Por estos días, Colombia no parece una república: parece un campo de batalla sin mando. Policías asesinados, disidencias rearmadas, narcotráfico desatado, instituciones desprestigiadas y una ciudadanía atrapada entre la impotencia y el miedo. Pero no nos equivoquemos: nada de esto es improvisado.
El reconocido constitucionalista Germán Calderón España advirtió en Semana Constitucionalista algo que suena a pesadilla, pero no es ciencia ficción: Gustavo Petro podría declarar la conmoción interior y, con el respaldo de una Corte Constitucional progresista, prorrogar su mandato dos años más. Lo que en cualquier democracia sería inaceptable, aquí podría disfrazarse de “necesidad institucional”.
¿Y cómo se justificaría ese golpe a la democracia? Fácil: con el mismo caos que el propio gobierno ha alimentado. Petro no resuelve, incendia. No gobierna, descompone. No pacifica, provoca. Todo lo que debería controlar lo ha dejado explotar. ¿Y quién se beneficia cuando el país arde? El que quiere reconstruirlo a su imagen y semejanza, sin reglas ni oposición.
La izquierda radical lo ha hecho antes: en Cuba, en Nicaragua, en Bolivia, en Venezuela. El libreto es idéntico. Se crea un ambiente irrespirable, se culpa al “enemigo interno”, se pone en jaque la institucionalidad, y finalmente se extiende el poder en nombre del “orden” y la “salvación nacional”. Petro sabe que su popularidad está por el piso, pero también sabe que un país colapsado es la excusa perfecta para quedarse sin pedir permiso.

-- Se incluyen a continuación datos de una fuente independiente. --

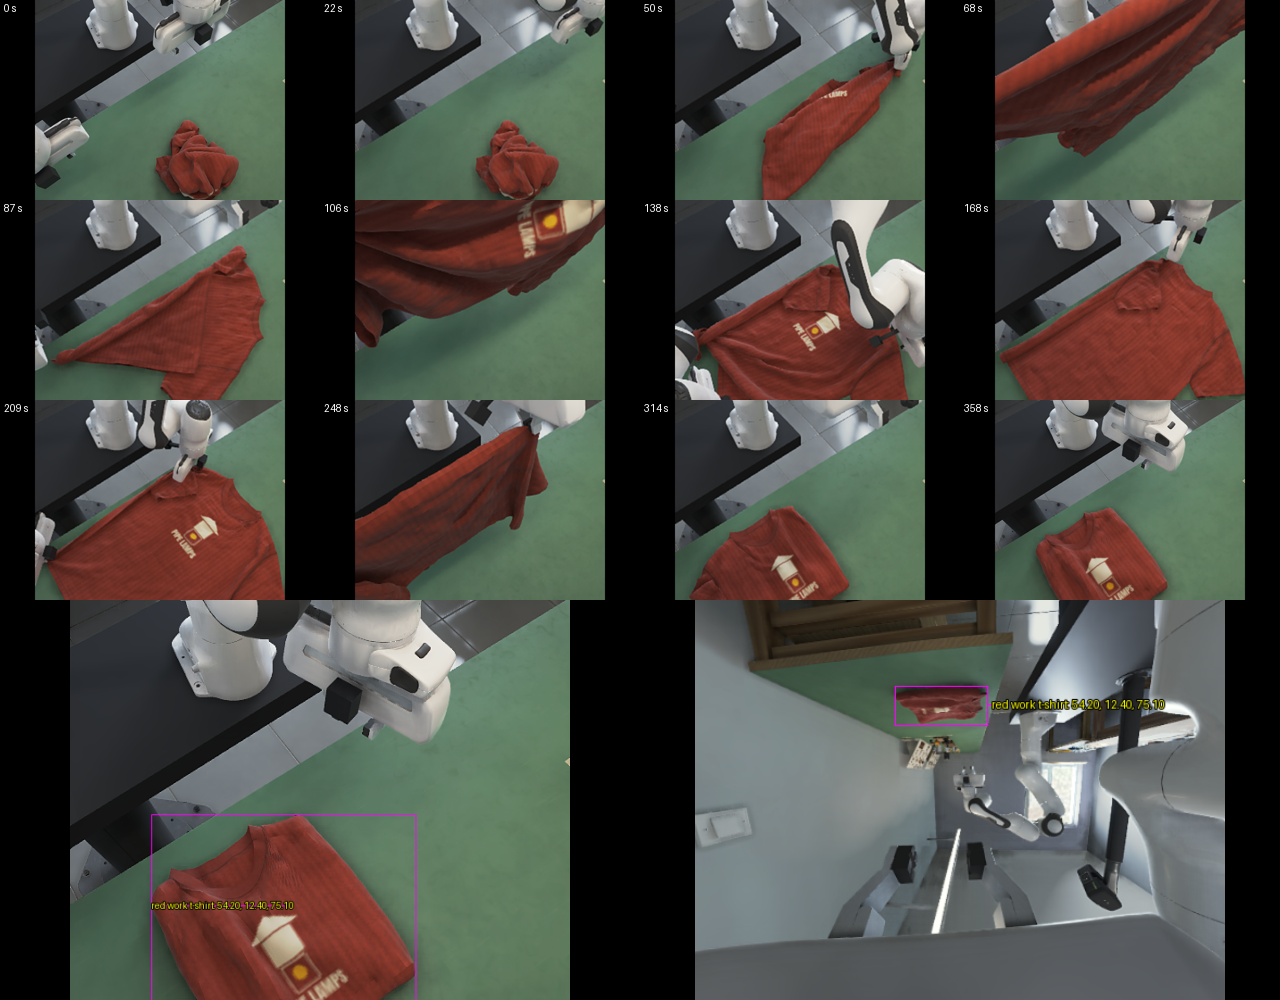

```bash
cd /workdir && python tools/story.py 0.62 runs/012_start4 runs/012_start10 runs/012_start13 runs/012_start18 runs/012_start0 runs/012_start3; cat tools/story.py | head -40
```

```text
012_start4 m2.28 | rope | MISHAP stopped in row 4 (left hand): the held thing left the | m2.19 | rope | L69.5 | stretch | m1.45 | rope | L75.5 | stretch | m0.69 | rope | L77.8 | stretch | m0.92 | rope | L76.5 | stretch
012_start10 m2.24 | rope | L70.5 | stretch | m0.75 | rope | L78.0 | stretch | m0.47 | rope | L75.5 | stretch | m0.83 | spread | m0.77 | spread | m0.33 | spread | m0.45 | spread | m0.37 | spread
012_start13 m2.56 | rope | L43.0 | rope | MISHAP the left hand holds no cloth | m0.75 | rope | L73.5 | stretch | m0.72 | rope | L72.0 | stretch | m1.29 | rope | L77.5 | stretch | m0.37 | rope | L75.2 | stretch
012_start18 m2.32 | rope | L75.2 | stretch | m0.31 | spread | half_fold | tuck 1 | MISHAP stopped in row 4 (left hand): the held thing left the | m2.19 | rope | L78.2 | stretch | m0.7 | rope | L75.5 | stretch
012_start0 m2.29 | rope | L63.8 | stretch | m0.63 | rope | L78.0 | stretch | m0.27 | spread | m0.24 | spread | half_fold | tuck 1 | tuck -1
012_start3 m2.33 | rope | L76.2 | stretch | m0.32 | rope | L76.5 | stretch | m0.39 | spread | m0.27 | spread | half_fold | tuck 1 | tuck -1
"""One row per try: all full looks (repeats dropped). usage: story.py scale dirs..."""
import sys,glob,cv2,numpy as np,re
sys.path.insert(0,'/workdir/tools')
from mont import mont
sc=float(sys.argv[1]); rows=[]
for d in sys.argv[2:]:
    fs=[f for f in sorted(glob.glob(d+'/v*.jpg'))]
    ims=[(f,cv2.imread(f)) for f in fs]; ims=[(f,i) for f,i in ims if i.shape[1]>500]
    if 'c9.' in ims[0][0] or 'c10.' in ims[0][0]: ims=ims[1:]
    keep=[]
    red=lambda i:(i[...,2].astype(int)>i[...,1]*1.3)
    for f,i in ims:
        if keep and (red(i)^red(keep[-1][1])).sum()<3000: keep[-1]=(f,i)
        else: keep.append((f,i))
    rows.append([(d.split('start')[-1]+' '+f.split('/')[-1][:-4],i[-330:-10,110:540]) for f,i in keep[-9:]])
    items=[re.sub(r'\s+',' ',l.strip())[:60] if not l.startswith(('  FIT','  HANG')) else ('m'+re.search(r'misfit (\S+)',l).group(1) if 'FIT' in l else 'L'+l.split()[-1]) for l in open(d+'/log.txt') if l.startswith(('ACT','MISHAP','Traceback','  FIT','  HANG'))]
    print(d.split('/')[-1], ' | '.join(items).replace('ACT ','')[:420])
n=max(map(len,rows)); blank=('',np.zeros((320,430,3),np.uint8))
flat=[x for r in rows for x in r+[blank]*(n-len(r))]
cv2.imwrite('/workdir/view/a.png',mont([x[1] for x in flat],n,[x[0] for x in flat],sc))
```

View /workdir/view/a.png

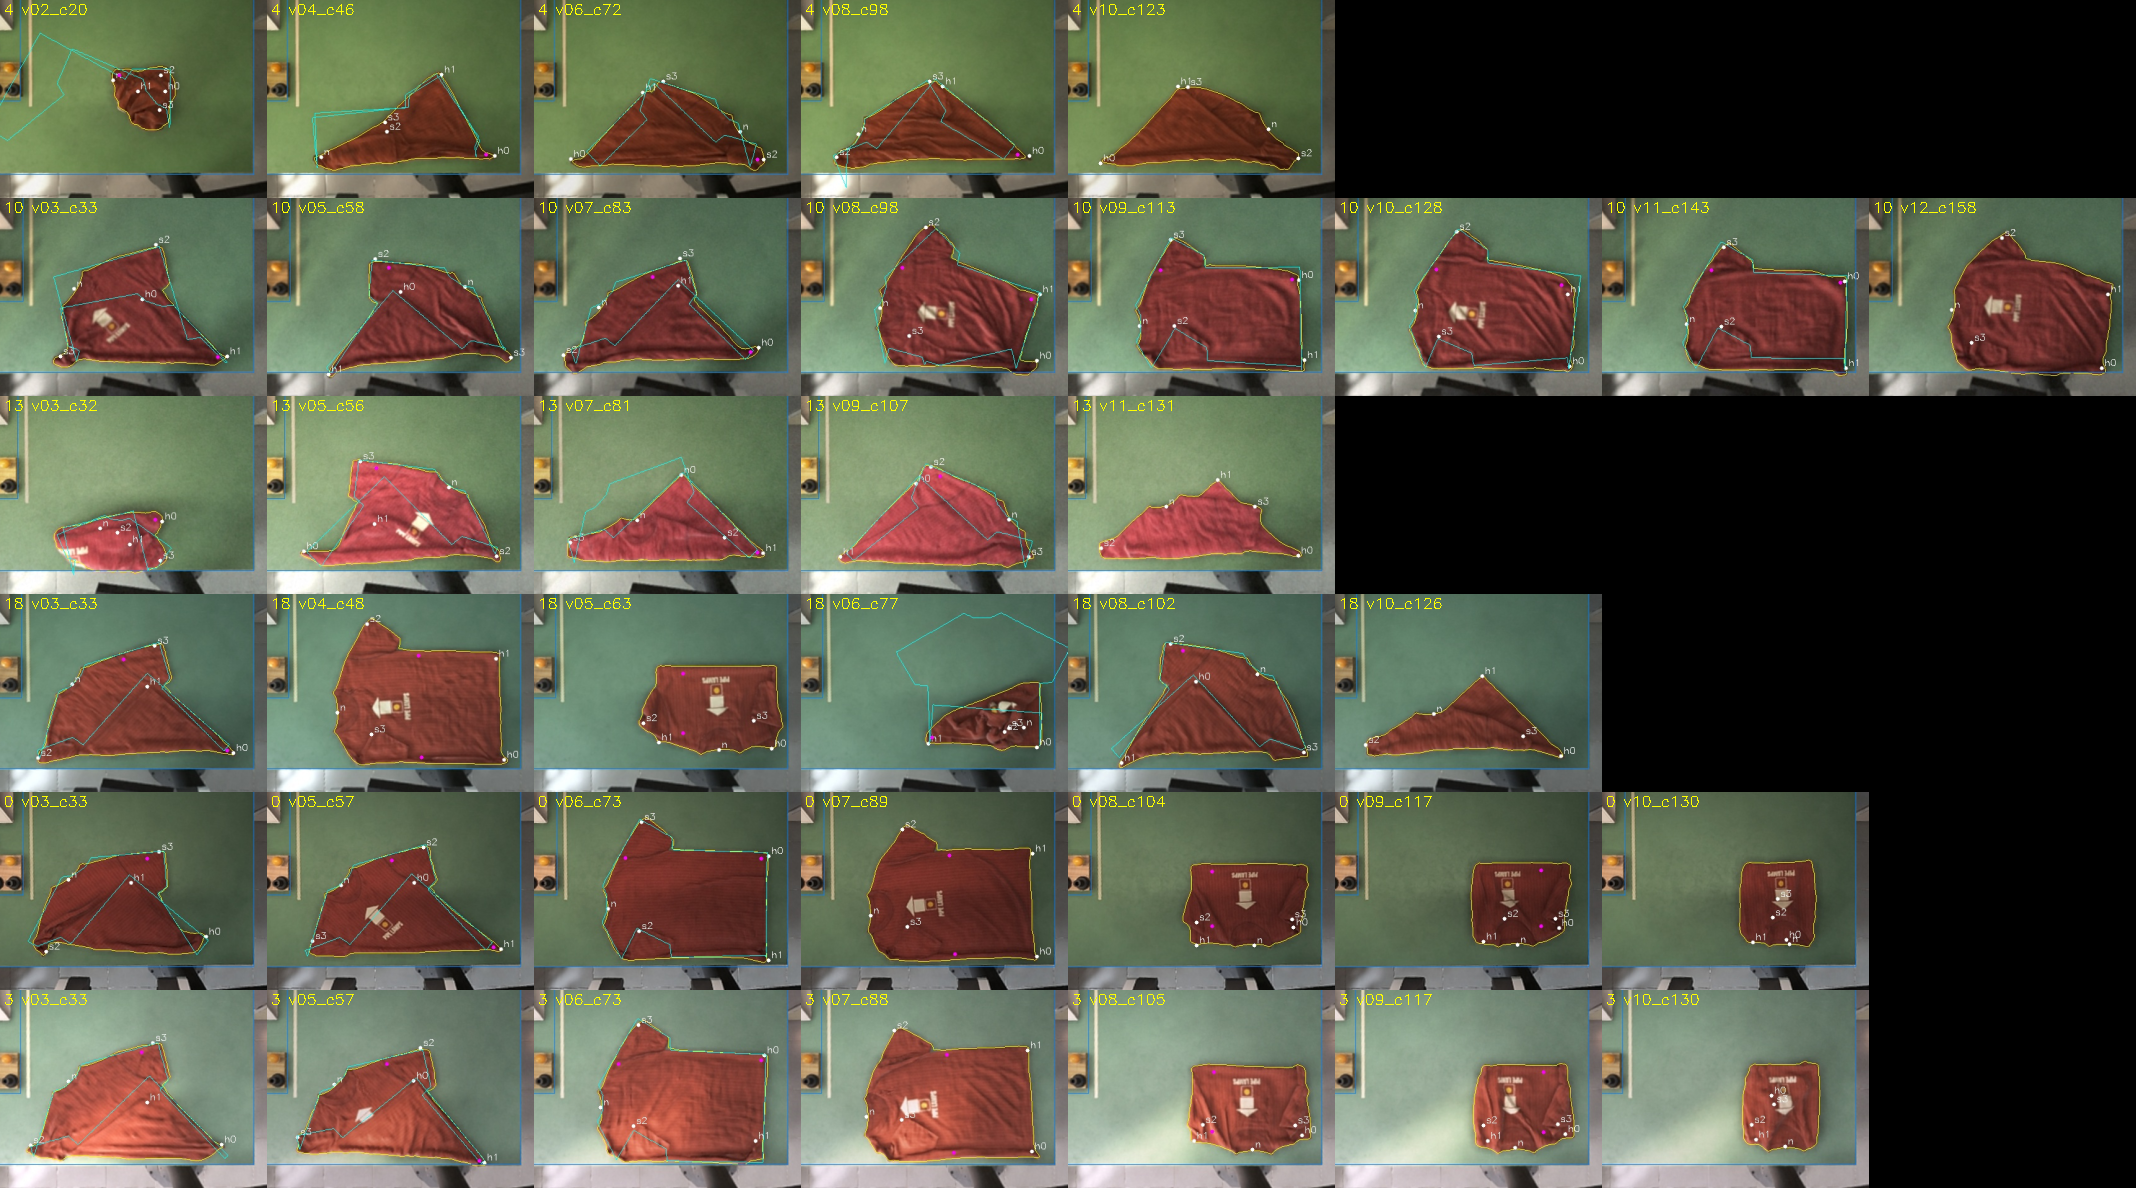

Los asesinatos de policías no parecen escandalizarlo, las amenazas al Congreso no lo frenan, la quiebra institucional no lo inmuta. Cada tragedia es una ficha en su tablero de poder. Para él, cada muerto es una oportunidad; cada crisis, una escalera; cada protesta, un peldaño más hacia el autoritarismo.
No se trata de una teoría conspirativa. Se trata de leer los síntomas de un régimen que juega con fuego porque cree que puede apagarlo a su antojo… o gobernar sobre las cenizas.
Colombia está advertida. La democracia no se pierde de un día para otro. Se pudre lentamente, mientras el tirano sonríe. Y cuando el país se despierta, ya es tarde: el poder ya no se elige… se hereda.
Porque al final, como escribió Orwell, “el poder no es un medio, es un fin. Uno no establece una dictadura para salvaguardar una revolución; uno hace la revolución para establecer la dictadura”.